In a brief telephone interview, Mason said she is not standing in the way of the sale of the hospital. But several members of the hospital community said Mason and her three fellow Council members are launching a political attack. “The hospital has become a pawn in a political game and four Council members are holding parking hostage, which could lead to the imminent closure of this hospital, the loss of all our jobs, and the end of access to care in Hoboken,” said Dr.

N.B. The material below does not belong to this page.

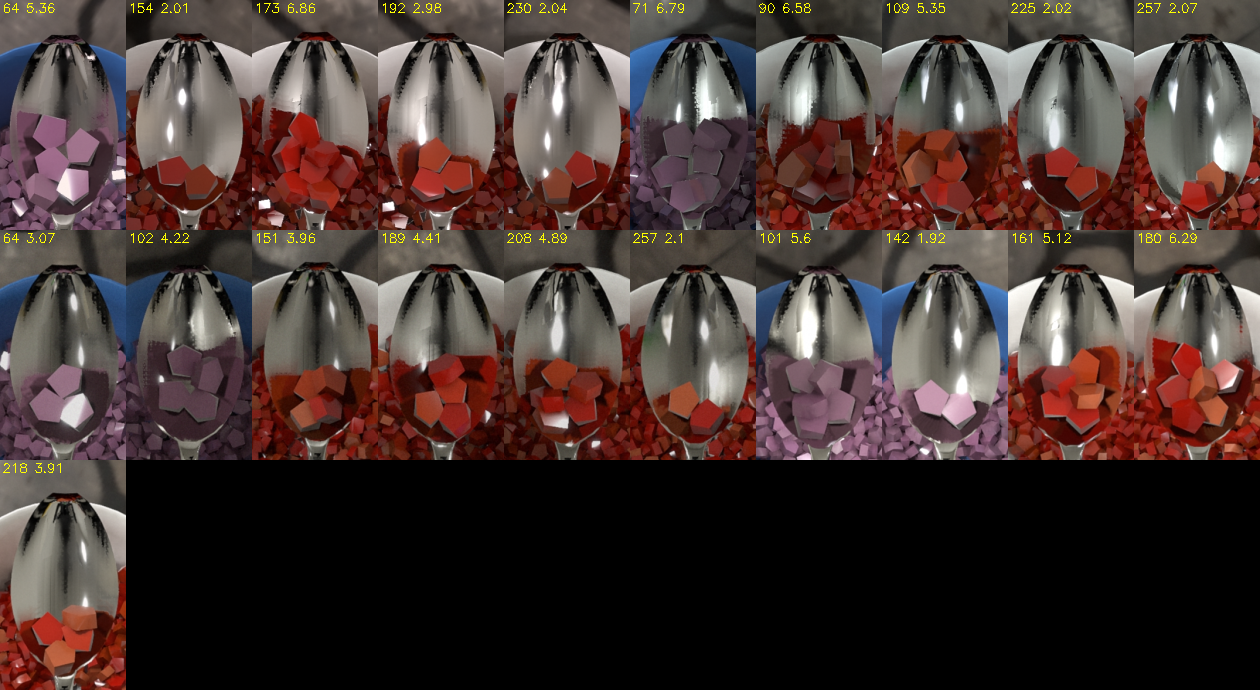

Jonathan Metsch, who was appointed by the mayor to serve as commissioner on the Hoboken Municipal Hospital Authority.

Metsch is also the former president of Jersey City Medical Center and said that he’s never seen anything like this before. “There is no hospital deal that’s ever done – building a new hospital, renovating a hospital, adding another building to a hospital – where parking is not a component,” said Metsch. “There are industry ratios on parking to patients to staff, and you got to have them or you can’t run a hospital.”

Executive Director of the Hoboken Municipal Hospital Authority George Crimmins said it should be made clear that it was not HUMC Holdco that requested the parking but the hospital workers’ union. The authority’s financial committee chairman, Steven Rofsky, explained. “The union wanted and won a concession on the parking,” he said. “It is not the buyer that is getting a subsidy. It is the employees who are getting the subsidy.”

Hospital employees said they want to see a resolution soon. “Our livelihood, the livelihood of this community, this city is hanging in the balance on four votes,” said Patti Stacer, a registered nurse. “I think it’s personal. I think that they did it for political gain…. They really don’t understand the effect it will have on us as a total community.” She said the four Council members should visit the hospital and see how many people are going to be hurt if the hospital closes. “They need to take a walk through this building and look me in the face and tell me why they can’t vote ‘yes,’ and then I can tell my kids why I can’t do for them because I don’t have a job,” said Stacer.

Flora Canete, a nurse manager at the hospital, said everyone on the staff has sacrificed. She mentioned a 10 percent pay cut they all took two years ago in an effort to help out the hospital financially. “We’ve been through a lot,” she said.

One employee who’s worked at the hospital for more than three decades, Dorothy DeMauro, the director of volunteer services, said the issue shouldn’t be personal. “The awning outside does not say ‘Zimmer University Medical Center,’” she said. “It says ‘Hoboken University Medical Center.’ It’s Hoboken that we’re concerned about.”

Council Member Russo said that’s all he’s concerned about too. “I need to make sure I am looking out for the long term, as well as the short term,” he said, adding that he just doesn’t agree with the parking agreement, especially since it would be for 99 years. Russo said he is concerned that in that time, a developer could obtain ownership of the hospital building as well as the spaces. However, Metsch said it is 400 parking transponders, or the right to lease the spaces, that is at stake. HUMC Holdco would not own the parking at the Midtown Garage.

Whatever happens in the meantime, said Russo, the sale of the hospital has been approved and so has the parking agreement, which, he said, is supposed to go into effect in 20 days. “The mayor is scaring people,” said Russo. “She just didn’t get the time frame that she was concerned about.”

Council Members Castellano and Occhipinti could not be reached before press time.